Intervienen en la película Hugo Silva -apenas reconocible entre la gorra y la barba, sus heridas y la poca luz de sus secuencias-, Marian Álvarez -Goya en 2014 a la mejor interpretación por La herida-, Aitor Luna -poco creíble en su papel de despiadado capitán franquista-, Imanol (Alcántara) Arias -con un papel afortunadamente corto y siempre acompañado por el actor Jorge Basanta, ‘Cuco’ Santos en la serie de TV Cuéntame y ‘Franquito’ en esta película-.


También son protagonistas de Sordo la actriz rumana Olimpia Melinte -Goya a la mejor actriz revelación en 2014 por Caníbal, de Manuel Martín Cuenca, como la sanguinaria francotiradora rusa-; y los grandes actores Manuel de Blas y Antonio Dechent, que solamente aparecen en una secuencia instrumental para calibrar la maldad del personaje de Melinte.


Sordo cuenta la historia de una grave pifia, cuando, tras la guerra civil, un comando republicano se infiltra en España para volar un puente pero les estalla en mitad de la instalación de los explosivos, matando a parte del comando e hiriendo al resto, entre ellos al protagonista que, a partir de ese momento, no puede oír y se las tiene que arreglar para sobrevivir por unos montes llenos de enemigos y alimañas.
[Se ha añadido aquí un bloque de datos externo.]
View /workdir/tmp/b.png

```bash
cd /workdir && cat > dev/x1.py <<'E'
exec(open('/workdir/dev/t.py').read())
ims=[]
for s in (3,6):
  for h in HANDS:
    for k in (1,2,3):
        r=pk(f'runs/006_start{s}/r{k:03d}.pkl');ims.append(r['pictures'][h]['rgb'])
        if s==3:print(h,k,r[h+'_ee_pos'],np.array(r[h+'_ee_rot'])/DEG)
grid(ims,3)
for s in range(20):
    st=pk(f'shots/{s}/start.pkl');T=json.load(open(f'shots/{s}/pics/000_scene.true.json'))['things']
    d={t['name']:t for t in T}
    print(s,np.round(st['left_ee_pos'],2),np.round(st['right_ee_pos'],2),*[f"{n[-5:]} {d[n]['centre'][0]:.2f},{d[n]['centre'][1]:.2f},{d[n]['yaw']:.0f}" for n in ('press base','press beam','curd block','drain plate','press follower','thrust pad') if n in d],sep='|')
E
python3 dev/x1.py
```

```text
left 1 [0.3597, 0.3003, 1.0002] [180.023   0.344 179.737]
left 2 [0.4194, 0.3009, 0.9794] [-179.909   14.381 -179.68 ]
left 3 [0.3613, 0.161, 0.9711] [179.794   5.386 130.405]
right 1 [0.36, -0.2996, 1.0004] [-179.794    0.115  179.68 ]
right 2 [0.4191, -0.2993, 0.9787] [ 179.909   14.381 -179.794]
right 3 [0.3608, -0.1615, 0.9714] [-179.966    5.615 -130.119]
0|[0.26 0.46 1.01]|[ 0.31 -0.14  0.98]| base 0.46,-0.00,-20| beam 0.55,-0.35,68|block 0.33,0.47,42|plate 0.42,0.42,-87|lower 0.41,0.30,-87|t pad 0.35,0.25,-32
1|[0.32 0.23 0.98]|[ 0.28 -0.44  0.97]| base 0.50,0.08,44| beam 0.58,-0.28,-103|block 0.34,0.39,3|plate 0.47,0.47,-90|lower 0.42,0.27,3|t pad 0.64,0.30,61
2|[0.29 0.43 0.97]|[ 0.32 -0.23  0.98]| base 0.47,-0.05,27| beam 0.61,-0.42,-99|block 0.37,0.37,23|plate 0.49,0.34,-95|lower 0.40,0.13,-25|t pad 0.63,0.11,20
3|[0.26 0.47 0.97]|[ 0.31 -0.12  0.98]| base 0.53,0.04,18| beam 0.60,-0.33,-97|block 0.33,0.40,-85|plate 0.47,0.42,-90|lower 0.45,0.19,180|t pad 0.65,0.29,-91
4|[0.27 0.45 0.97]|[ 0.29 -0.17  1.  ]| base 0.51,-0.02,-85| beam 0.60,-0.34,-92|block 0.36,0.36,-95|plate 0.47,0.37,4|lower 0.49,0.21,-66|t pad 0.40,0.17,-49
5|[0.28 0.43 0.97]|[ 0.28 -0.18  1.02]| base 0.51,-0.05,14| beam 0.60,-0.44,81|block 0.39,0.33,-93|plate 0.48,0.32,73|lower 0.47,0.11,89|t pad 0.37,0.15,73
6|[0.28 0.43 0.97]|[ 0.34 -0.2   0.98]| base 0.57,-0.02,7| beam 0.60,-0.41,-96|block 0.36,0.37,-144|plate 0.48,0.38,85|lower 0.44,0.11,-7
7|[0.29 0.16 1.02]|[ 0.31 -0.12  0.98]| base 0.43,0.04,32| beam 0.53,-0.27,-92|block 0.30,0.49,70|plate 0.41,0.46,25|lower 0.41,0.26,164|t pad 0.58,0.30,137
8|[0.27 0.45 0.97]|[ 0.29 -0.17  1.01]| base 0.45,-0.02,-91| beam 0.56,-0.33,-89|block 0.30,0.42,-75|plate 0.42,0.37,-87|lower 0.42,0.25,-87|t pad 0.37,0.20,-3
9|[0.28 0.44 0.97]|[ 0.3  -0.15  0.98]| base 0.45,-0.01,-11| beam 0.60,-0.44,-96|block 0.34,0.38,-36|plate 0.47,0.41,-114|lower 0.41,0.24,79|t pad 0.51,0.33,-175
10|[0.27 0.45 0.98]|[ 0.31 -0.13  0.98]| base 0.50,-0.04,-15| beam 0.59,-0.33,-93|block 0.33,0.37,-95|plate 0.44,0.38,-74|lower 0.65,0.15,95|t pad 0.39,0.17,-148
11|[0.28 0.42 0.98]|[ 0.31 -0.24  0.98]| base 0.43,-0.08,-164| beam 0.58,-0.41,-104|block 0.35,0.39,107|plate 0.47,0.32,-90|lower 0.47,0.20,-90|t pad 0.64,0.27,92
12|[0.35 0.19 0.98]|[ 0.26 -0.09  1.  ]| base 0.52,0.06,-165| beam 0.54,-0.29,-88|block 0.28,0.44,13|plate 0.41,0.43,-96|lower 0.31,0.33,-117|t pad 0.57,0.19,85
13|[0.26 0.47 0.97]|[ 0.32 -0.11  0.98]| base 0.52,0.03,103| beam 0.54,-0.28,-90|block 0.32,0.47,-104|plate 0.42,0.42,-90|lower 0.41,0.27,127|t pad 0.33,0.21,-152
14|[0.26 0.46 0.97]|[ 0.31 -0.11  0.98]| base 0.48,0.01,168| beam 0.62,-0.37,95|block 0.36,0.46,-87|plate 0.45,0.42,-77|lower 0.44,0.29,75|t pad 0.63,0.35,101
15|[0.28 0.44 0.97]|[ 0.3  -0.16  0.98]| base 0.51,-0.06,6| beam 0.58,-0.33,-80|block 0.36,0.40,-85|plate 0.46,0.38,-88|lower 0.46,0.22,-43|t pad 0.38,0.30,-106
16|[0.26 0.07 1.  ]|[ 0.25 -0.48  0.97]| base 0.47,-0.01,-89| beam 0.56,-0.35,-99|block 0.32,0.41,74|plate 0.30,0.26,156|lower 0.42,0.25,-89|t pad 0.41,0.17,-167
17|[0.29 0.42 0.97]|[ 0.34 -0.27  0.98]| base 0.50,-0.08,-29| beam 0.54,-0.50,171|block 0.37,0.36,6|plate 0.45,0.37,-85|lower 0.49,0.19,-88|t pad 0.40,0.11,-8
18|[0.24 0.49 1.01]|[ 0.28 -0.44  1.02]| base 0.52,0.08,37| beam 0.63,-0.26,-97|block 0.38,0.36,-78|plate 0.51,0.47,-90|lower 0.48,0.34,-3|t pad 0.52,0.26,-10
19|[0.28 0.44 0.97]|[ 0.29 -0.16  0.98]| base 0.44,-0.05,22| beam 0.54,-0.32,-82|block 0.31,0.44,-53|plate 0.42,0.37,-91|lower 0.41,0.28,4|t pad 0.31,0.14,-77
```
El espíritu del cómic está muy arraigado en la película, rodada íntegramente en la zona de Campoo y pantano del Ebro, mostrando escenas de gran poderío técnico y fotográfico, pero descuidando la calidad de las interpretaciones, así como la profundidad y recorrido de los personajes. Resulta curioso que una escena corta, de apenas tres minutos (e interpretada por Ruth Díaz, Jaime Martín -que es también director de producción- y el propio Etxeandía), contenga la mayor profundidad y recorrido de personajes de la misma, ya que todos los demás suelen ser planos y de una pieza, con la única leve salvedad de las relación sentimental entre los componentes del trío protagonista.


Sordo es una película que está contada hacia fuera, cuando el infierno interior del protagonista debiera ser el que cobrara mayor trascendencia, lo que la convierte en un western de acción -no por casualidad el capitán franquista porta un rifle Winchester-, ligeramente entretenida y ampliamente desaprovechada.